I'm wondering, when I take my photos and someone wants a High Res CD of the images, how I can do that? Is there something that says copy in High Res?

What about Low Res? I'm kinda confused cause I think mine just says burn once I put the photos on the CD. I don't think it gives me an option...and I'm not sure if I'm doing it in high Res or Low Res....
 
so, are you shooting in RAW? are you converting from RAW to JPEG before burning? What program are you using for editing etc? Please advise, as I can help you, but need to know what methodology you are using to create and burn.
 
Thanks doubleoh7!

I shoot in Raw, and convert to JPEG. I use Aperture and Adobe Photoshop Elements 7 to edit.
 
I should have asked what OS you have.
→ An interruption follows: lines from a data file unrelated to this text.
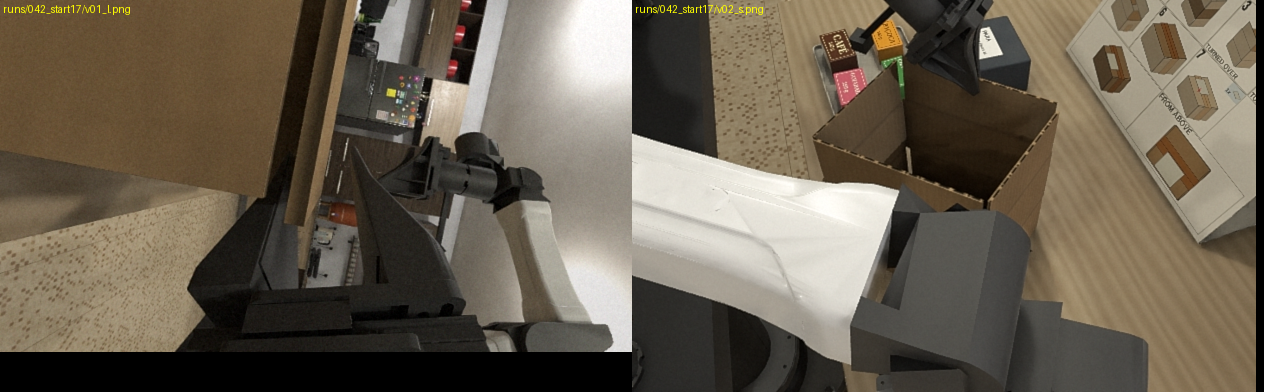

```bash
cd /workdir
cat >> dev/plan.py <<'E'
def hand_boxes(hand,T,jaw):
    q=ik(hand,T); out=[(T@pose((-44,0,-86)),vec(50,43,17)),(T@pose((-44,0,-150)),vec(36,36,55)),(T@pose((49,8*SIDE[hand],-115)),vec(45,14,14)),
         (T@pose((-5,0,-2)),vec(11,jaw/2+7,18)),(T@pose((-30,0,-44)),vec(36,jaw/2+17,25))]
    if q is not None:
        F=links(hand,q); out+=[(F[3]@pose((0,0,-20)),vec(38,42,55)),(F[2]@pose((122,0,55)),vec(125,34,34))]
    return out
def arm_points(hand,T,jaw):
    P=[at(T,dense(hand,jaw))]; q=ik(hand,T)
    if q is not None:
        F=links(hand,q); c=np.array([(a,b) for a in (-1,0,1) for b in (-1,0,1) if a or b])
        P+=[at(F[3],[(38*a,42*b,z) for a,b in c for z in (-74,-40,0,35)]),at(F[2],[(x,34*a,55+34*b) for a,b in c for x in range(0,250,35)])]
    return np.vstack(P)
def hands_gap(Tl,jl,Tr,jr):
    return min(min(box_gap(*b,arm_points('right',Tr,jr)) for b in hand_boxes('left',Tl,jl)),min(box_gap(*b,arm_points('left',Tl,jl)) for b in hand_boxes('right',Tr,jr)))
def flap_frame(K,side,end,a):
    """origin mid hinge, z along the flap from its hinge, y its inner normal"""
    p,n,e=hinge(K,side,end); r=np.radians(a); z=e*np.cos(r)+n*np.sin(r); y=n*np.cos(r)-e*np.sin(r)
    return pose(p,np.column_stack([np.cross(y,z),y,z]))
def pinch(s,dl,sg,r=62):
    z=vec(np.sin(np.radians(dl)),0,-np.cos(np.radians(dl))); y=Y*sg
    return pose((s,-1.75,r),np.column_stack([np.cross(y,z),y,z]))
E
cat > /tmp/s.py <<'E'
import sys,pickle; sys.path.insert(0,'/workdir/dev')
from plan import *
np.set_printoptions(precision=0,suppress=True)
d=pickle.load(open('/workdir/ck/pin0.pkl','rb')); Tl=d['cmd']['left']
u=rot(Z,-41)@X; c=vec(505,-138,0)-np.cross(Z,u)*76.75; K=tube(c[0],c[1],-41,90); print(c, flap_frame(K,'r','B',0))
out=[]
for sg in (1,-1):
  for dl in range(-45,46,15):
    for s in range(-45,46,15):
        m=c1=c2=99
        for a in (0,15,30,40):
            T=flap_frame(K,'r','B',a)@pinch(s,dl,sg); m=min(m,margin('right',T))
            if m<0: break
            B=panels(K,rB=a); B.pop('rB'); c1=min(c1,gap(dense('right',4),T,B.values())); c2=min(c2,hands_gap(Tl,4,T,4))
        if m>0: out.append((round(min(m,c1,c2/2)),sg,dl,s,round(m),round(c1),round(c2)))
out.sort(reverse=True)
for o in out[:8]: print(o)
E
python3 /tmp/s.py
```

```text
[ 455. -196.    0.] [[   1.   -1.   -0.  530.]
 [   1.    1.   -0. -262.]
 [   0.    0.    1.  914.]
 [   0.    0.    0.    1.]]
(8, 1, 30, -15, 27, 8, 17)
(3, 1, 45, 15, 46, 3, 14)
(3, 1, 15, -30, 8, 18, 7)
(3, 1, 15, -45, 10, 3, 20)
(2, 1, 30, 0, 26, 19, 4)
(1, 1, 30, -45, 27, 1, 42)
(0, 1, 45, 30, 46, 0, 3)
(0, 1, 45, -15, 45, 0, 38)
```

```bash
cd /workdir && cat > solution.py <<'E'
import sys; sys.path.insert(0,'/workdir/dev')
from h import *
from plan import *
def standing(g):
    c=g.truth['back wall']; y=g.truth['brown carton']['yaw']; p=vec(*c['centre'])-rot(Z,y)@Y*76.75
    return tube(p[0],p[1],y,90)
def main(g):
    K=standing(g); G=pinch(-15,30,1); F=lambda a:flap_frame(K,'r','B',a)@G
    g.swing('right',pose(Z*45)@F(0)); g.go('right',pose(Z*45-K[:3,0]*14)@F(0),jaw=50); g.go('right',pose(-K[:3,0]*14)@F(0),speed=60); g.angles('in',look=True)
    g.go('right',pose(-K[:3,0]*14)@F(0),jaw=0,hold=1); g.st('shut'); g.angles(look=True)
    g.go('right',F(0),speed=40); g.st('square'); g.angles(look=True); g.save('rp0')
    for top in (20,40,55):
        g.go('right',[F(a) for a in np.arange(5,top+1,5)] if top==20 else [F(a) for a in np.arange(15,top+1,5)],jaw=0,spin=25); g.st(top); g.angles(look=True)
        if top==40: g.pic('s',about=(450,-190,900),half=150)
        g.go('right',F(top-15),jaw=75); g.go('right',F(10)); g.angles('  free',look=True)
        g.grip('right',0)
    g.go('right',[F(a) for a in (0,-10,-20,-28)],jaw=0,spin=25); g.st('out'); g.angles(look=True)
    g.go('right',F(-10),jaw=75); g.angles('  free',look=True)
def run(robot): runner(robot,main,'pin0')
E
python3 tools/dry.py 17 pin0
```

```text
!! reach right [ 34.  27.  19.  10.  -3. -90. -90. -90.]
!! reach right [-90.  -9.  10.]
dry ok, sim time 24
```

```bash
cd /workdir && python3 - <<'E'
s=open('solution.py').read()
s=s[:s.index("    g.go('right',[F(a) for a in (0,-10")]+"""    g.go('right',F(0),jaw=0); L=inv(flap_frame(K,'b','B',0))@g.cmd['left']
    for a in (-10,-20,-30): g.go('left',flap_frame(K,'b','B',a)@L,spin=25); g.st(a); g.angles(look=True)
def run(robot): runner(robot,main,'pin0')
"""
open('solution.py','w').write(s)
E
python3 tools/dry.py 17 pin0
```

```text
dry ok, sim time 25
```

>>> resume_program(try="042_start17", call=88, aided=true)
Nevertheless, if you insert your disc that you are burning to and then drag your folder with finished photos to the disc on the desktop it should copy direct with no reduction in quality.
 
Also I just went in to Iphoto and was able to burn direct, so the long route would be to cut and paste into Iphoto and burn that way. If it makes a difference I have 10.6.7 (snow leopard)
 
I understand how to copy them onto a CD...it was how do I know they are High Resolution verse low Res?
 
I understand how to copy them onto a CD...it was how do I know they are High Resolution verse low Res?

Just keep the resolution - there's no fixed resolutions for "high res" and "low res". Read it as "original resolution" versus "downsized resolution". So don't scale the images after you convert them, and they'll be high resolution.

It's only when you work with PDFs and such that "high" vs "low" resolution matters (high being over 300dpi usually, and "low" being below that, making it unsuitable for printing on a press).
 
Resolution is the pixel dimensions of the photo.

High-res generally means the client is getting images that have not had the original pixel dimensions reduced very much, if at all (like from aspect ratio cropping - 3:2 to a 5:4). Low-res means smaller pixel dimensions and the smaller a quality print can be made.

So if my camera makes full size photos that are 4288 px by 2848 px, that is high-res (except for minimal cropping for different aspect ratios). If I am selling a low-res image it will be a lot smaller like 600 px by 400 px.

IIRC, you shoot weddings? If so, I'm really surprised you don't already know this basic stuff.